Ritrovato il corpo di Andrea Diobelli, lo scialpinista 52enne disperso due mesi fa, dal 28 dicembre, sul Monte Caio, sull’Appennino parmense.
Le ricerche erano state interrotte dopo alcuni giorni a causa delle avverse condizioni meteo, in particolare per le abbondanti nevicate.
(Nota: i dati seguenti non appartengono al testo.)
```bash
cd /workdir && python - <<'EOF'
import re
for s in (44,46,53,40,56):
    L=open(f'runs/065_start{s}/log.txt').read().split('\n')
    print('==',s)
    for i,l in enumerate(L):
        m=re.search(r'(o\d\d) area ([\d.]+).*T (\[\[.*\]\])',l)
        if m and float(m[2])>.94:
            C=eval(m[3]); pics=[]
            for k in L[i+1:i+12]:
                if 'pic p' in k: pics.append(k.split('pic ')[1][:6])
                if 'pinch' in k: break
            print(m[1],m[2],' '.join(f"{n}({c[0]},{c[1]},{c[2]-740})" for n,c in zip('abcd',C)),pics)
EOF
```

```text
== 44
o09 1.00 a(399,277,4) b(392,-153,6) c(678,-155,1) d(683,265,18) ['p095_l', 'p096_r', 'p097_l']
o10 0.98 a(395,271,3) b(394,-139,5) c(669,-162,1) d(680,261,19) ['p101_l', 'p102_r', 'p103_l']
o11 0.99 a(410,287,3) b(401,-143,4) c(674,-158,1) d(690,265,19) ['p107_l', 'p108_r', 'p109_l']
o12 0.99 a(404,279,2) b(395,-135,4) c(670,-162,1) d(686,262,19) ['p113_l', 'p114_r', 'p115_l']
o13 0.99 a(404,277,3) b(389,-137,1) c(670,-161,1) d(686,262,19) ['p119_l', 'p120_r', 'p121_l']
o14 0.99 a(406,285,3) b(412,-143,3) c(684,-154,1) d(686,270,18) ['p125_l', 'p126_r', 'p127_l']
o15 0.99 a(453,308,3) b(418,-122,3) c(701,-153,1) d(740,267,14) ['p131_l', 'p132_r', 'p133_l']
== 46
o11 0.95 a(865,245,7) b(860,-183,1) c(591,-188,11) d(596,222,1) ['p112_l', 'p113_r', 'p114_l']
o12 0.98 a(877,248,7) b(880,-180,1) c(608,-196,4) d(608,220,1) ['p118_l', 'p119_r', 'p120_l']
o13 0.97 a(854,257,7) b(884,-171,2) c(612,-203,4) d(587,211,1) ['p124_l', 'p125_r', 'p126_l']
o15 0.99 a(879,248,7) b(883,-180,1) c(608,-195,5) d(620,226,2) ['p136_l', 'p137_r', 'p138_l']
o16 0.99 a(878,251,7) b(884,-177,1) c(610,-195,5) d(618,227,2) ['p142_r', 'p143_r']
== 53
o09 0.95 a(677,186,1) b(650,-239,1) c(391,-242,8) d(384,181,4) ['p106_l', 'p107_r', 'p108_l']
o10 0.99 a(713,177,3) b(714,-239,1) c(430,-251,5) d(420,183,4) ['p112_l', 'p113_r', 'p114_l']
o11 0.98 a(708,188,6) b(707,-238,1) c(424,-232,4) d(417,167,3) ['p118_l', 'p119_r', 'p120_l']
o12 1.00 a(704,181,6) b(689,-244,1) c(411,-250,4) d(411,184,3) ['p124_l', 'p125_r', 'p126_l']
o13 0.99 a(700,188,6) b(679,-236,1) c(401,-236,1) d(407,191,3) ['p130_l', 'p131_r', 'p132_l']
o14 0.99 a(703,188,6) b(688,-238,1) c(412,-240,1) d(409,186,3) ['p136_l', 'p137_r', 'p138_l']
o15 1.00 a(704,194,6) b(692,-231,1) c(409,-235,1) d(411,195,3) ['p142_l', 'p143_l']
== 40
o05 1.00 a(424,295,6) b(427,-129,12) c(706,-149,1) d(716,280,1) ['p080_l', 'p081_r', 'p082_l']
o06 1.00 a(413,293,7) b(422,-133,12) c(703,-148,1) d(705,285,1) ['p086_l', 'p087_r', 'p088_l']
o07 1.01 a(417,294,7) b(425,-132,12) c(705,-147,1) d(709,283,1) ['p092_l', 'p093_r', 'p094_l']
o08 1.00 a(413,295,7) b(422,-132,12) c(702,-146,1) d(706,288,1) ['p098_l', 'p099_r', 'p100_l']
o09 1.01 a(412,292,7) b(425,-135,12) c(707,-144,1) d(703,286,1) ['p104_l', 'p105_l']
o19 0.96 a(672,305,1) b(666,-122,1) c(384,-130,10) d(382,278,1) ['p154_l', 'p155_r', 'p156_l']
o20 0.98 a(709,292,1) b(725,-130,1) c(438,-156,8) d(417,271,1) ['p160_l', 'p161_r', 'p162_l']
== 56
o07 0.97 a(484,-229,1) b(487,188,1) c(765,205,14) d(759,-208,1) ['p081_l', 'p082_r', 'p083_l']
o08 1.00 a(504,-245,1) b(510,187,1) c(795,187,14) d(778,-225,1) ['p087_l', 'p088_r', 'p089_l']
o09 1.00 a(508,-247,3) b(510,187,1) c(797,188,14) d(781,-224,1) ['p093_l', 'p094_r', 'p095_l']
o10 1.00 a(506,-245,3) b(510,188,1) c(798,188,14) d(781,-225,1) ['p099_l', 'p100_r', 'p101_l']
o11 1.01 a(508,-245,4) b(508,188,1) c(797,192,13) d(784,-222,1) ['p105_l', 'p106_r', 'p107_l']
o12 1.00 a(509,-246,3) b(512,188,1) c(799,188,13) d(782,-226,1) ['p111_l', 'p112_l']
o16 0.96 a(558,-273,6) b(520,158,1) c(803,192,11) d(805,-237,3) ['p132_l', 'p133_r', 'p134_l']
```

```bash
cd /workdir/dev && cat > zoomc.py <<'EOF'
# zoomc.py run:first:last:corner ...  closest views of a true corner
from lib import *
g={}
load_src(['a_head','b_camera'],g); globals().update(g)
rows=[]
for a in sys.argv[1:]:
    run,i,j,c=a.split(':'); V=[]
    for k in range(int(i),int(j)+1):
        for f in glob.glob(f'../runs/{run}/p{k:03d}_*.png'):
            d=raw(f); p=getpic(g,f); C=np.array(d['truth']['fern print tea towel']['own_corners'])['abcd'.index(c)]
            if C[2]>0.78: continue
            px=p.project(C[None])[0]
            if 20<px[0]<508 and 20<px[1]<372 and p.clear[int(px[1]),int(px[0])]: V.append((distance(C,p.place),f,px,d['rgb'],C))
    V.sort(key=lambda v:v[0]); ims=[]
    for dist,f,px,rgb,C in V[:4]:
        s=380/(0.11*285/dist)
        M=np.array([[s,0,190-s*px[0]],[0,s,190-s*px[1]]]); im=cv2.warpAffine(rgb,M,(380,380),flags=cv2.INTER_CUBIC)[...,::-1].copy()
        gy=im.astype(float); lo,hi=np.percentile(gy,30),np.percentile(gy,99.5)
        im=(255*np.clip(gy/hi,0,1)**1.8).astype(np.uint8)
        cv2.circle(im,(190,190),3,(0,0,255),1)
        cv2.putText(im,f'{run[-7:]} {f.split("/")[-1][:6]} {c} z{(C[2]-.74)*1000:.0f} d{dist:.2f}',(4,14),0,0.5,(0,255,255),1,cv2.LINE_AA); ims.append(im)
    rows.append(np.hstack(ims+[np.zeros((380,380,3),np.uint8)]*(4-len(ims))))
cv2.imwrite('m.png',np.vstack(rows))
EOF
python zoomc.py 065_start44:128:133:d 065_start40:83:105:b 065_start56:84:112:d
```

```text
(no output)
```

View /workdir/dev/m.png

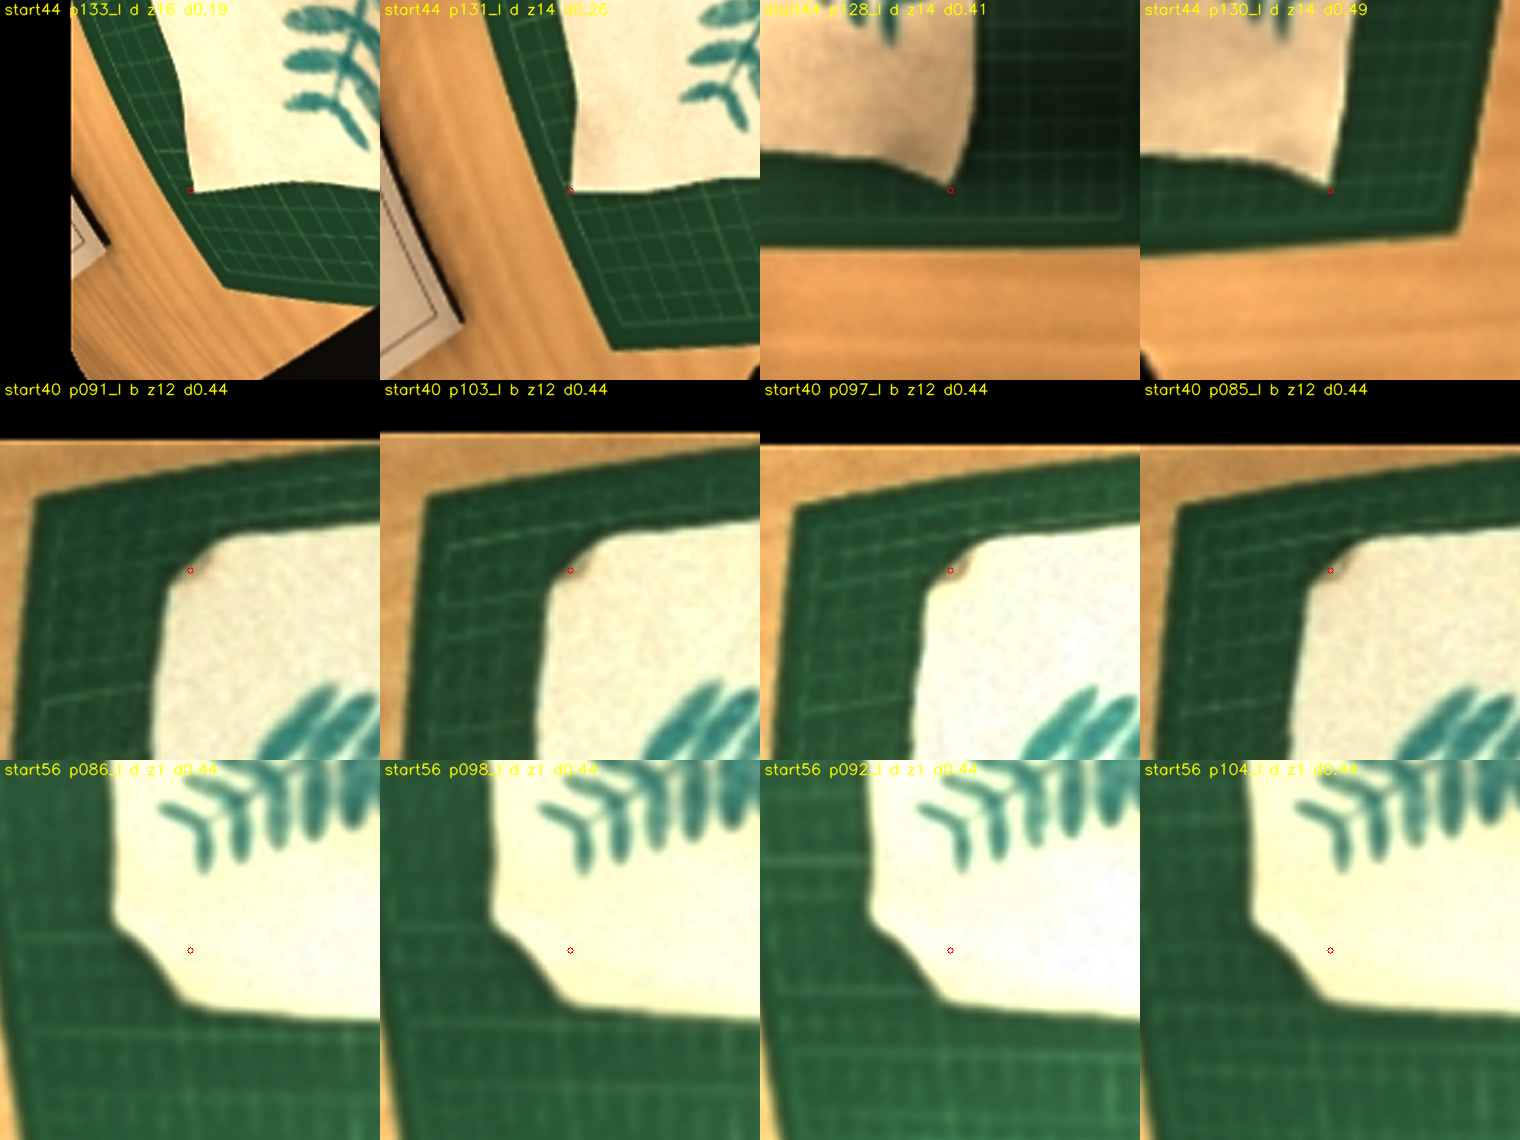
Un nuovo tentativo era stato effettuato circa un mese fa, senza esito. Tre giorni fa le ricognizioni sono riprese con il Soccorso alpino della Guardia di finanza di Abetone-Putigliano, supportati da tre unità cinofile specializzate nella ricerca in valanga, in coordinamento con il sindaco di Palanzano, Ermes Boraschi, e col locale Soccorso alpino e speleologico. La salma di Andrea Diobelli è stata trovata questa mattina proprio grazie alle unità cinofile: per il recupero è attesa l’autorizzazione del pm. Il corpo si trovava sotto la neve a circa un metro e mezzo di profondità, a circa 1600 metri di quota sul Monte Caio, nel Comune di Corniglio (Parma), sotto un salto di roccia di circa 80 metri.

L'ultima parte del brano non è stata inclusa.